Stop the Steal Activists in the U.S. Latch On
The circulation of the video appears to have been boosted by its adoption into the multi-pronged campaign led by U.S. election conspiracy theorists like MyPillow CEO Mike Lindell– a major proponent of Stop the Steal conspiracies – against the use of electronic voting machines. Since the 2020 election, American election conspiracy theorists have promoted a myriad of claims targeting electronic voting machine companies, including Dominion, Smartmatic and others. Following the first round in the Brazilian election, Eduardo Bolsonaro took to “Lindell TV” to warn Trump supporters that they should “watch closely” the elections in Brazil, “to prevent things that could happen in your elections.” Meanwhile, Steve Bannon claimed on his podcast that for “the globalists” on the left, Bolsonaro is an even bigger threat than Trump.
There are some signs that false claims about voting machines in Brazil may feed back into the U.S., serving as further “proof” that election systems are untrustworthy. While Bolsonaro’s performance during the first round of voting exceeded expectations, accounts and communities based in the US and Europe still circulated the videos originating in Brazil that rehashed Smartmatic and Dominion conspiracy theories from the 2020 U.S. election cycle, possibly in a bid to corroborate their false claims.
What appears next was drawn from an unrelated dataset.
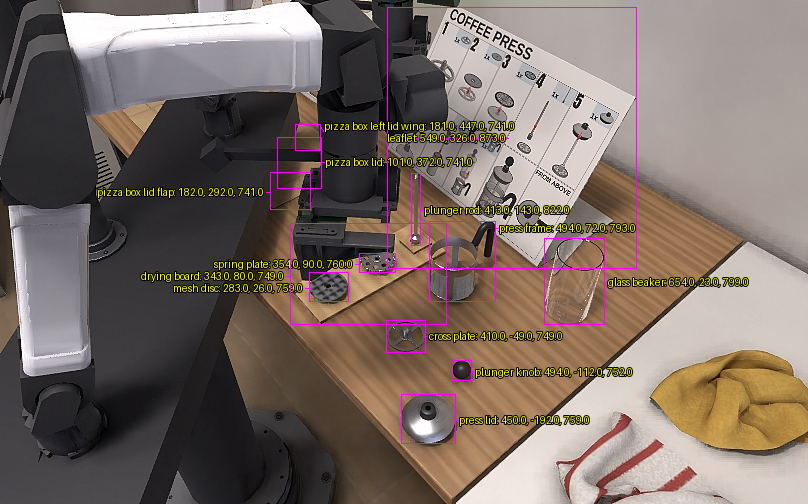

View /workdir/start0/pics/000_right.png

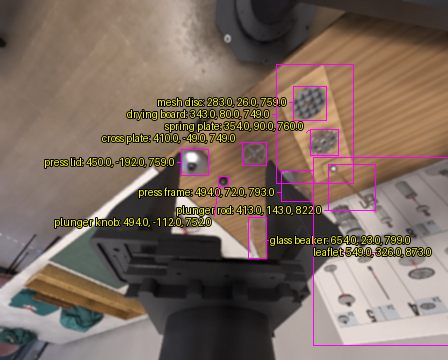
Any “evidence” will do. Far from deflated by their losses in court, U.S. Stop the Steal activists have been emboldened by a single incident they believe serves to justify their case. Lately, these activists who built a social media presence pushing false claims about the 2020 US election have celebrated the Los Angeles District Attorney’s (LADA) announcement about the investigation into and arrest of the CEO of an IT company that was contracted for poll workers management – Konnech – over the potential mishandling of data. The investigation came after a months-long campaign on social media that alleged Konnech has ties to the CCP. Though it was explicitly noted by LADA that the “the alleged conduct had no impact on the tabulation of votes and did not alter election results,” the mere existence of the investigation is considered by election truthers as validation for a range of false claims.
Such false claims are already taking a toll on the integrity of U.S. elections, specifically on the level of local voting administration: county executives across the country are facing violent threats, contending with confused and angry constituents with a range of demands driven by suspicion of voting machines and the software that runs them. Now, the influencers who continue to stoke the flames of Stop the Steal have set their sights on Brazil, where they have found a new political champion.
Disinformation Purveyors Act Local, Think Global
Whether the Brazilian election will produce the sort of chaos the U.S. suffered on January 6, 2021 remains to be seen. But if there is violence, it will be in part because of similar dynamics. And, the “evidence” of electoral fraud produced in Brazil may yet be re-used by conspiracy theorists in the U.S., as false claims born there are recycled for another cycle here, nurtured on right-wing platforms that are even less moderated than Facebook or Twitter.
This case highlights the challenge of contending with global nature of political disinformation. Without more robust and comprehensive multistakeholder policies and practices in place, the same playbook is likely to be adopted in a range of elections taking place over the next 12 months, particularly in areas where moderation is often lagging behind, such as in Nigeria, Sierra Leone, India, and Thailand. “Stop the Steal” may yet metastasize to other countries as it reverberates from Brazil and back to the U.S.